SELECT backup_set_id, backup_start_date, backup_finish_date
FROM  msdb.dbo.backupset  
WHERE database_name = 'MyDBname' AND type = 'D' 

There are several table relating to backup sets:

  • backupfile -- contains one row for each data file or log file backed up
  • backupmediafamily -- contains one row for each media family
  • backupmediaset -- contains one row for each backup media set
  • backupset -- contains one row for each backup set

By querying these tables you can determine when the last backups occurred, what type of backups occurred and where the files were written to.

A bit late, but should be what you want.

Each write to the database is an entry in the log file. Which has an LSN. This must be stored in the backup for log restores at least.

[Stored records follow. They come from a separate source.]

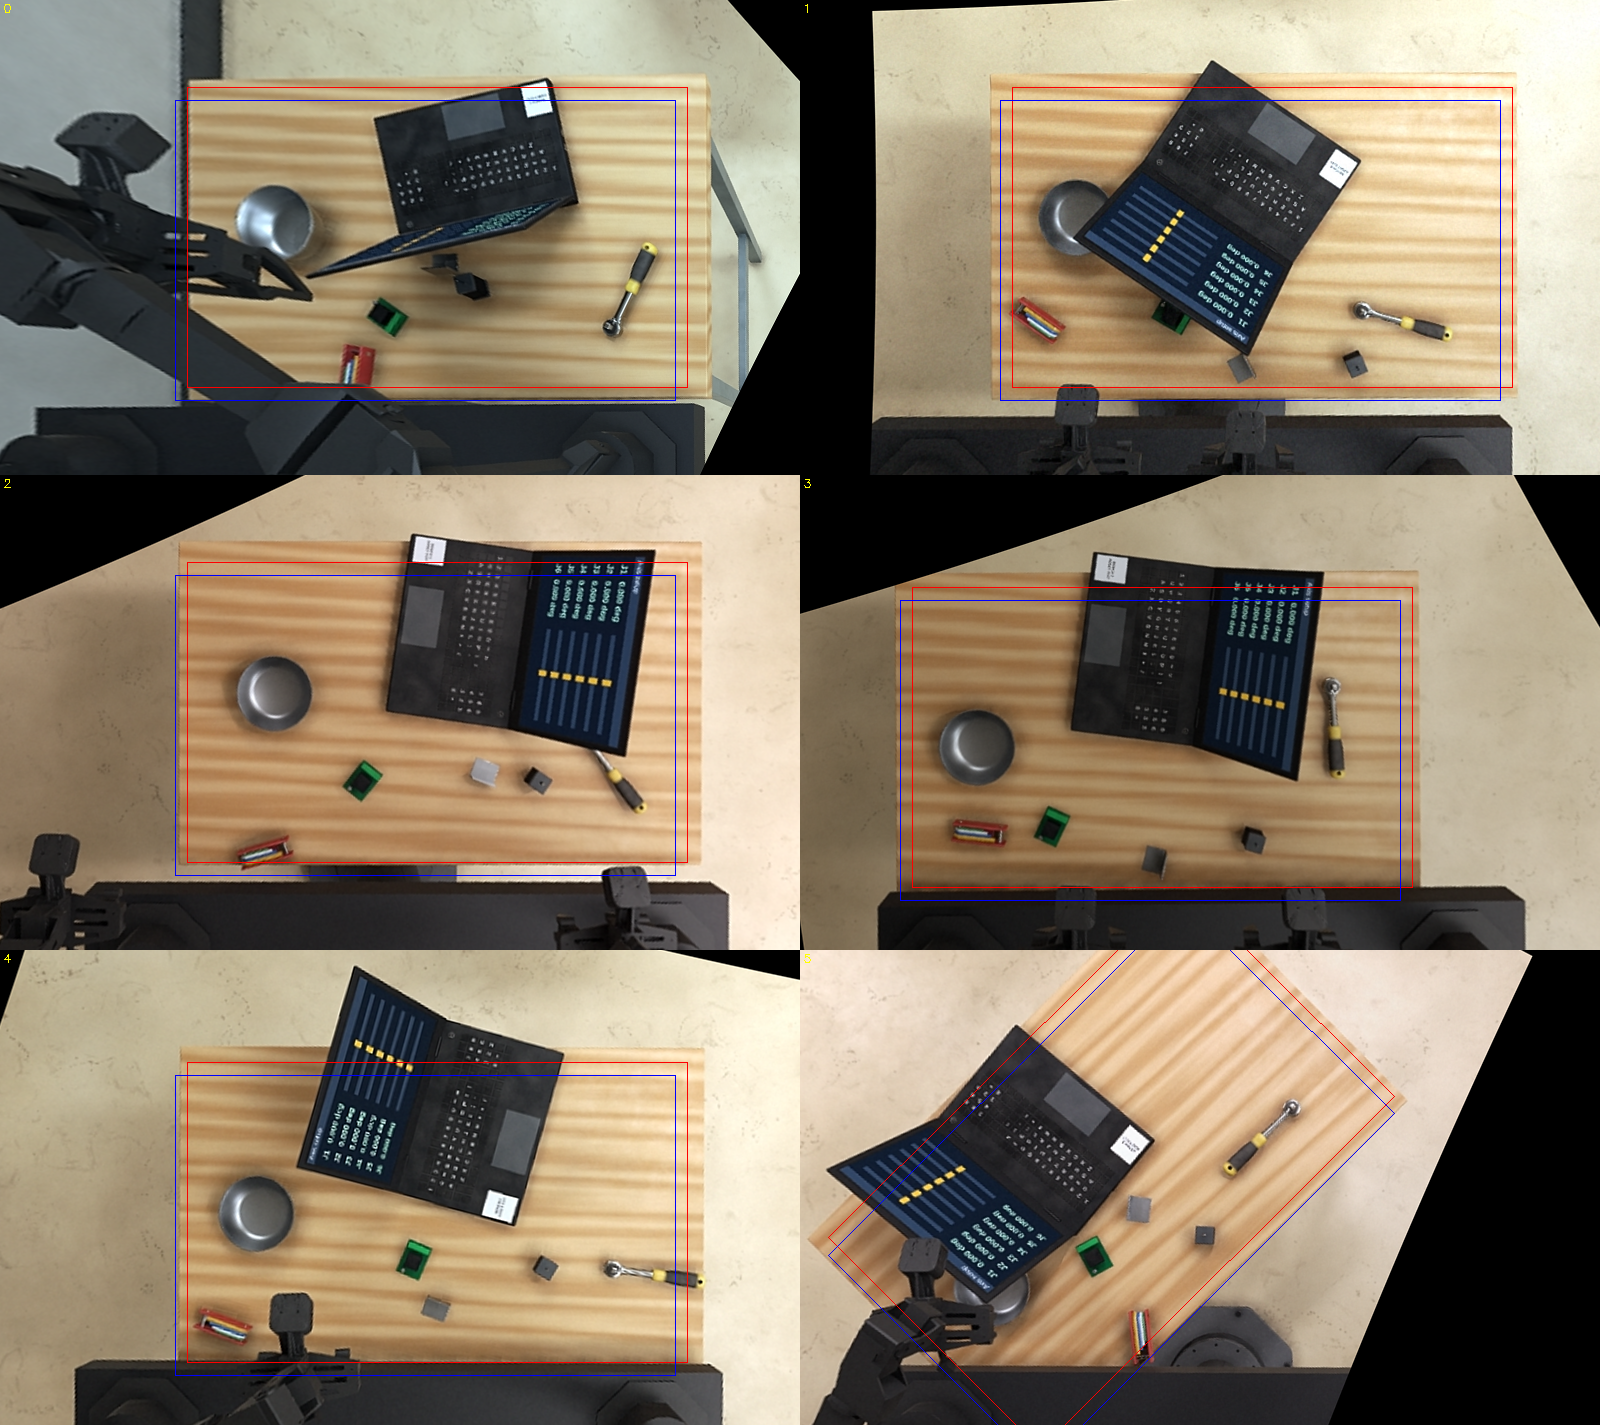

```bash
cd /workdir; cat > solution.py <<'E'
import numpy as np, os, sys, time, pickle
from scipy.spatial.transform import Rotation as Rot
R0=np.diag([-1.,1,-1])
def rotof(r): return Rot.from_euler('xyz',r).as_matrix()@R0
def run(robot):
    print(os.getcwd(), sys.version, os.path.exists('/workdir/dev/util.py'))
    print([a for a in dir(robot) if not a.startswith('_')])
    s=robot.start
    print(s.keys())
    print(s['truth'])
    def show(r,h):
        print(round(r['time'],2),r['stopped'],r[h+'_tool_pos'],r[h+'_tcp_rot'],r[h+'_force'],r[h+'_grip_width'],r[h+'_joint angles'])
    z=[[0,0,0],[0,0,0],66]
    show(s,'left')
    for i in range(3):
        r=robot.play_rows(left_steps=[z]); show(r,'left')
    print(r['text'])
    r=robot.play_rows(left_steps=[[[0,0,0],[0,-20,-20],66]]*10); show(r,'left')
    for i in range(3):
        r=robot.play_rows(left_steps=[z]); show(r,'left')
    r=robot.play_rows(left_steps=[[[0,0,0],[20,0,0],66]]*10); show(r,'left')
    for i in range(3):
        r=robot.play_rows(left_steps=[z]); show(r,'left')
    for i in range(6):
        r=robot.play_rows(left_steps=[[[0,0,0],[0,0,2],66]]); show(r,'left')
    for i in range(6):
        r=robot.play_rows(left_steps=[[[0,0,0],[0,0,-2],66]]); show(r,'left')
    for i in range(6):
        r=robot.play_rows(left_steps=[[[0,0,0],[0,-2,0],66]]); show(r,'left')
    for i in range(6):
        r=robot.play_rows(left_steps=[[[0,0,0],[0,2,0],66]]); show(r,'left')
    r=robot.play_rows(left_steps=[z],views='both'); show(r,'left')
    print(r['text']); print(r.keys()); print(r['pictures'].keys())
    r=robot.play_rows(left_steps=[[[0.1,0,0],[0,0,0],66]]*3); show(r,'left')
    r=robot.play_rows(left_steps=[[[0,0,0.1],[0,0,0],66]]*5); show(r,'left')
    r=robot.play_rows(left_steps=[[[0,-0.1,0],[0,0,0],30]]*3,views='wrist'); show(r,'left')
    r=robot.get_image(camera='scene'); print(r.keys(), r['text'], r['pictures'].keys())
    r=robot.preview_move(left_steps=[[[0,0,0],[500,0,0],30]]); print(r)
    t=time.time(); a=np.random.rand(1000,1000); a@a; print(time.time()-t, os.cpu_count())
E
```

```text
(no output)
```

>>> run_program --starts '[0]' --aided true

So, how to match LSN to a datetime?

SELECT TOP 5 [End Time] AS BringFirst, *
FROM ::fn_dblog (NULL, NULL)
WHERE [End Time] IS NOT NULL
ORDER BY BringFirst DESC

I've never used this before (just had a play for this answer). Some writes are very likely part of the backup itself, but you should be able to distinguish them with some poking around.

as far as I know in the master database there exists a Log-table where every write is stored with detailed information. BUT I'm unsure if you need to enable the Log-mechanism - so that the default is not to log and you have to enable it. In Oracle for example it is the way around there exists a system-database table Log that you can query.

If that is not the case - you could still write yourself a trigger and apply that on every table/column needed and do the logging yourself.